"One Ringy-Dingy…!"
Do you remember Lily Tomlin playing the telephone operator who told her disgruntled caller, "We don't have to care we're the phone company!" This was followed by her sarcastic, snorting laughter. Well, the phone companies are about to demonstrate their disrespect for local communities again as they rush to enter the lucrative digital video program delivery business formerly known as cable TV. And nobody's laughing!
As the Friday, November 19, 2004 Boston Globe reported, "Large U.S. phone companies such as SBC and Verizon Communications Inc have several efforts underway to break into the $54 billion U.S. market for video services, as cable companies such as Comcast Corp. move into Internet and telephone services."
Why should you care about this? Won't it mean more competition for the cable operators, and, therefore, lower prices? And how will it harm local communities? These are not easy questions to answer. Permit me to oversimplify!
One Ringy-Dingy:
The "Plain-old-telephone-service" (POTS) companies are regulated under federal law at the state and federal level.
Two Ringy-Dingies:
Cities like Newton have not exercised regulatory control over POTS companies as they have over cable TV operators like Comcast and RCN, also under Federal law.
Three Ringy-Dingies:
If POTS companies can now sell you HBO and CSPAN without paying "rent" for their use of Newton's public right of way; the way cable companies do guess what? Cable operators will want to stop paying the local fees as well. These would-be competitors will suddenly be full of the milk of corporate kindness for each other as they explain to Congress that such "burdensome local fees" discourage the deployment of new technologies.
Before the fans of "less government" chime in with the refrain that, indeed, local regulation should not be allowed to hamper the march of technological progress, let's examine the basis upon which local cable license fees are collected from cable operators such as Comcast and RCN.
First, know that cable license fees are capped at 5% of a company's total annual gross revenues locally. Your local cable operators will likely gross over fifteen million dollars in Newton alone this year. As they say, that's a nice piece of change! And they use Newton's public right of ways over and under its streets and other public property – to earn that revenue from Newton cable subscribers.

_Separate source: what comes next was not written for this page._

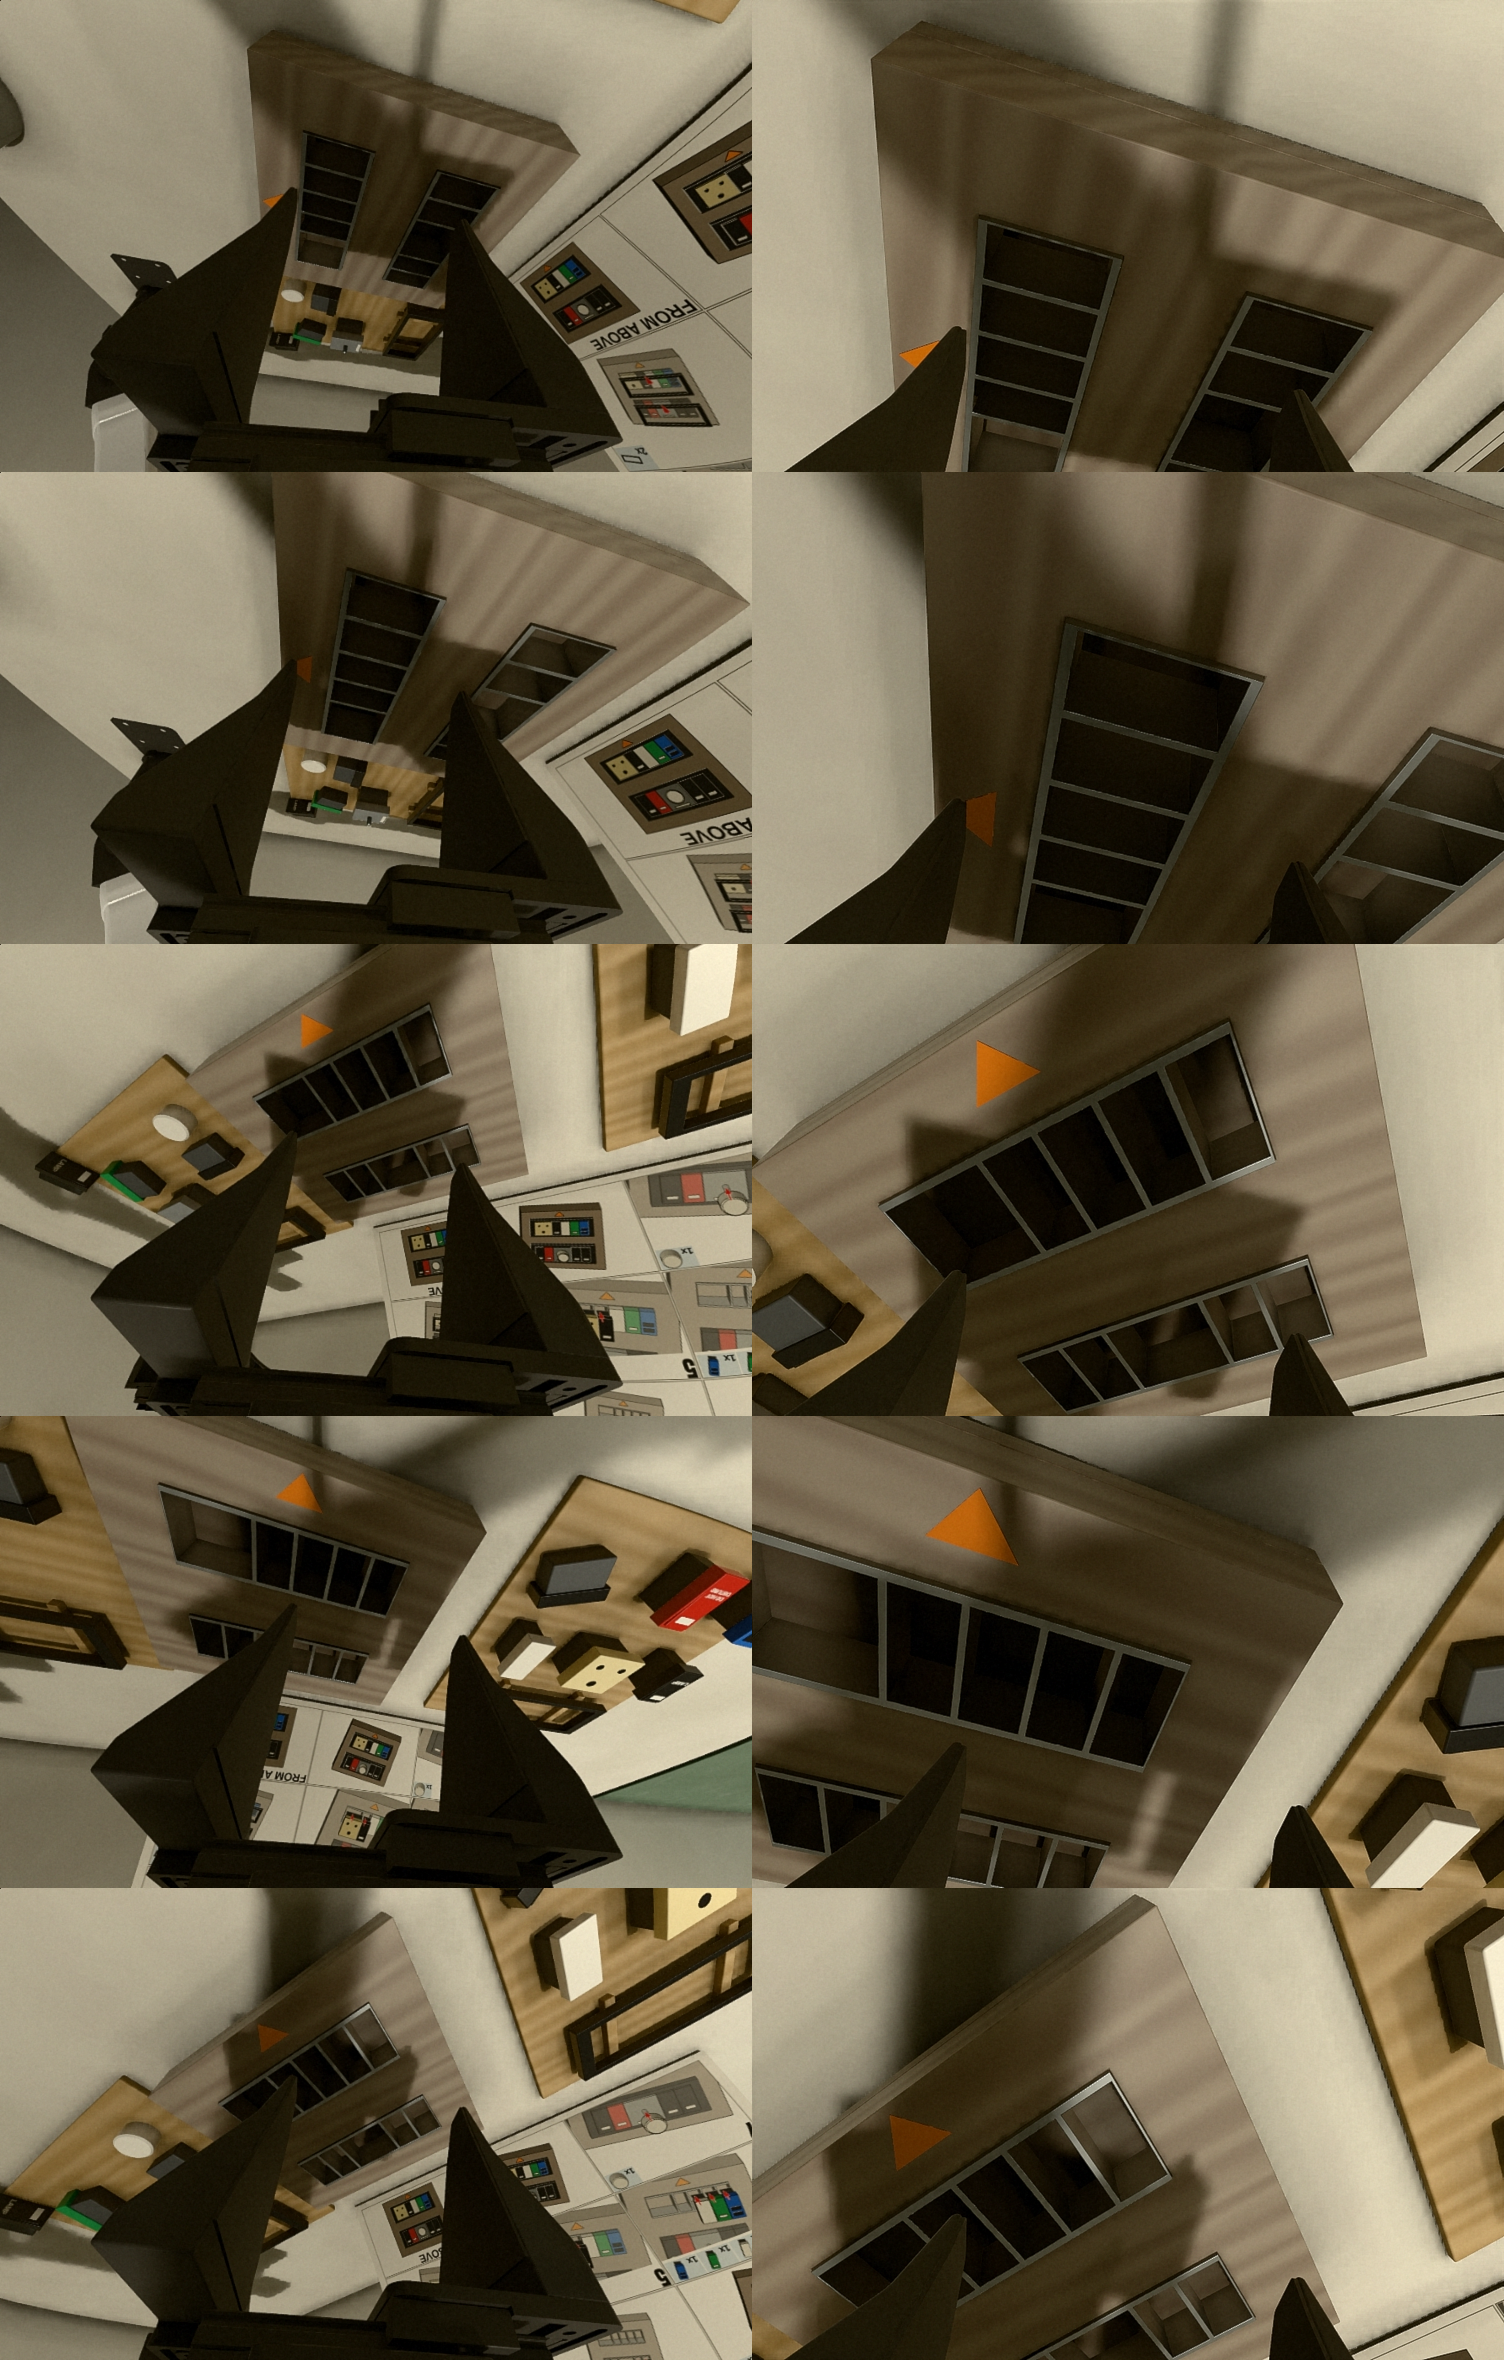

Just as you would expect a luncheonette in City Hall to pay rent for the space to the City, is it so "burdensome" to expect a private cable company to reimburse the City something for the use of public property?
Congress, long ago, relieved the public utility POTS companies of local regulation in order to assure this vital lifeline telephone service be readily available to everyone. But cable TV is not a vital lifeline service, nor is digital video programming when delivered over a phone line.
Newton has a City ordinance requiring any company delivering video programs by means of a cable or fiber placed over or under the public right of way to pay a fee for this privilege to the City. For decades now, cable operators have paid their fair share for the use of Newton's byways to earn a profit. Telecommunications giants should not expect to gain this privilege for free when delivering identical or similar video services over their "phone lines."
Like cities and towns throughout the country, Newton has not simply collected cable license fees and let these funds lie fallow. It has used these resources to develop the state-of-the-art facility and organization that is NewTV. For every dollar of these funds provided by the City, NewTV has never returned less than $1.25 in free services and facilities for all Newton residents, and in many years a great deal more.
As to the question of what this all means to you, the NewTV member reading this, if the POTS companies are allowed to sell you video services without paying a fair rent to the City of Newton for use of the public right of way, it may eventually mean only one thing for NewTV: Game Over!
If you believe NewTV provides a valuable community service, why not share your opinion on this topic with our representatives in Washington, and let them know you don't think the phone companies should be allowed not to care. Give them a call!